6. Math-FP-Lang Combo

Objectives: To prepare secondary & tertiary math for my kids

Bad ideas:

• distinguish math btw high-school(secondary education) and uni(tertiary education)

• distinguish math and science(especially physics)

• distinguish math and CS(computer science)

• distinguish math and natural language

Good ideas:

• Combo of 2nd and 3rd-level math topics

• Combo of math and physics

• Combo of ‘conventional’ and computational math

• Combo of natural language, math language and coding language

We will follow a worldview as below:

# Draw Two-Worlds
import networkx as nx
import matplotlib.pyplot as plt

G = nx.DiGraph()
edges_left = [("Coding \n (n>1)", "Maths \n (n=1)"), ("Maths \n (n=1)", "Natural_Language \n (n>1)"), ("Natural_Language \n (n>1)", "Coding \n (n>1)"),
            ("Maths \n (n=1)", "Coding \n (n>1)"), ("Natural_Language \n (n>1)","Maths \n (n=1)"), ("Coding \n (n>1)", "Natural_Language \n (n>1)")]
edges_right = [("Nature","Human"),("Human","Nature")]
G.add_edges_from(edges_left)
G.add_edges_from(edges_right)

# Define node positions manually
pos = {"Coding \n (n>1)": (-1, -0.6), "Maths \n (n=1)": (-3, -0.6), "Natural_Language \n (n>1)": (-2, 0.7),
        "Nature": (1, -0.1), "Human": (3, -0.1), }
pos["Human Information \n World"] = (-2, 2)  
pos["Real World"] = (3, 2) 

plt.figure(figsize=(8, 5))  # Draw the graph
nx.draw(G, pos, with_labels=True, node_size=6000, node_color="lightblue", edge_color="black", font_size=14, font_weight="bold")
plt.text(-2, 0, "Human Information \n World", fontsize=18, ha="center", color='red', fontweight="bold") # Add titles 
plt.text( 2, 0, "Real World",              fontsize=18, ha="center", color='red', fontweight="bold")
plt.axvline(x=0, color="black", linestyle="-", linewidth=1) # Draw a vertical line
plt.show()

6.1. Math Foundation - ZFC

ZFC (see wiki) is the most common math framework, what all we have learned so far are from ZFC:

• Zermelo–Fraenkel set theory and the axiom of Choice

In ZFC, three transitions are mathematically sound:

• \(\sum\) discrete -> continuous \(\int\): discrete can approximate the continuous (e.g., difference equations to differential equations)

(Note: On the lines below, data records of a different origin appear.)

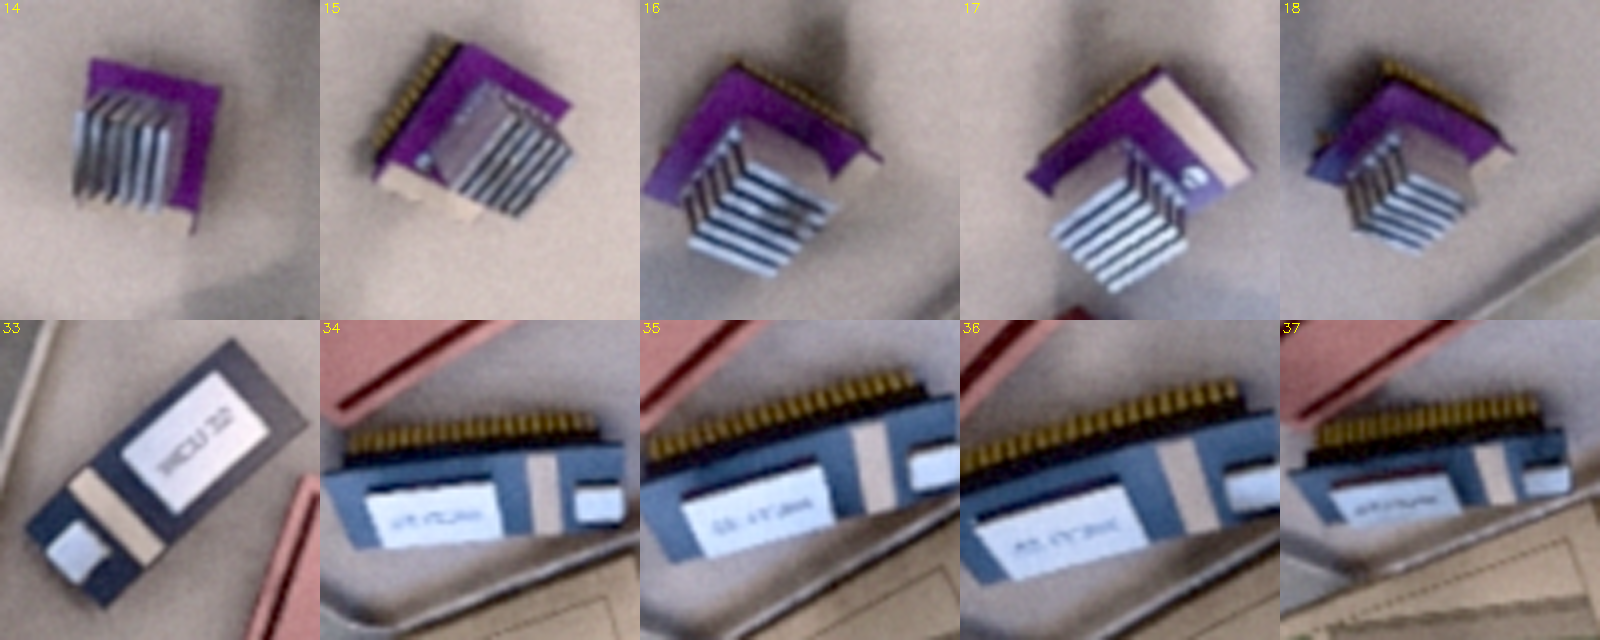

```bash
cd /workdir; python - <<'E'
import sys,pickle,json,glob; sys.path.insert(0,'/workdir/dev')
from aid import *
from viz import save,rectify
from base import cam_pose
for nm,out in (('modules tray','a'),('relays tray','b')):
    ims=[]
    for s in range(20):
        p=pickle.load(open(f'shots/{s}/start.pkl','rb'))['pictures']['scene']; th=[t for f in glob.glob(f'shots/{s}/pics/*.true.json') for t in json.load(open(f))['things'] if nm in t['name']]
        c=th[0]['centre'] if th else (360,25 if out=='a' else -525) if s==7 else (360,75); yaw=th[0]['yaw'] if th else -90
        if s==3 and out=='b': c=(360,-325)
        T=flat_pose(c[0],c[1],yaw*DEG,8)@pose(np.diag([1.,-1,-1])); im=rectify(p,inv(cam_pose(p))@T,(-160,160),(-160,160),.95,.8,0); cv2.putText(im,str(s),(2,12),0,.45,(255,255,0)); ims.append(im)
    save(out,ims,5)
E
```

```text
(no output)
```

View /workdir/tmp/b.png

• \(\Delta x\) finite -> infinite \(d x\): finite extends to the infinite via limits

• series -> formulus: series often condense into formulas where convergent with closed-form formulas

Tools like epsilon-delta proofs, measure theory, and functional analysis ensure rigor across these shifts.

# Discrete to Continuous: Sum vs. Integral
var('x , n')
discrete_sum = sum(1/n^2, n, 1, 10)                    # Finite, discrete
continuous_integral = integral(1/x^2, x, 1, infinity)  # Infinite, continuous
s("Discrete sum (n=1-10):", discrete_sum.n())      # Approx 1.549
s("Continuous integral:", continuous_integral)     # 1

# Finite to Infinite: Partial series vs. full series
finite_series = sum(1/n^2, n, 1, 10)  # Finite
infinite_series = zeta(2)             # Infinite sum = pi^2/6
s("Finite series:", finite_series.n())
s("Infinite series:", infinite_series.n())

# Series to Formula: Taylor series for e^x
series_exp = exp(x).series(x, 5)  # Series
formula_exp = exp(x)              # Formula
s("Series:", series_exp)
s("Formula:", formula_exp)

\[\displaystyle \text{\texttt{Discrete{ }sum{ }(n=1{-}10):}} \quad 1.54976773116654 \quad \]

\[\displaystyle \text{\texttt{Continuous{ }integral:}} \quad 1 \quad \]

\[\displaystyle \text{\texttt{Finite{ }series:}} \quad 1.54976773116654 \quad \]

\[\displaystyle \text{\texttt{Infinite{ }series:}} \quad 1.64493406684823 \quad \]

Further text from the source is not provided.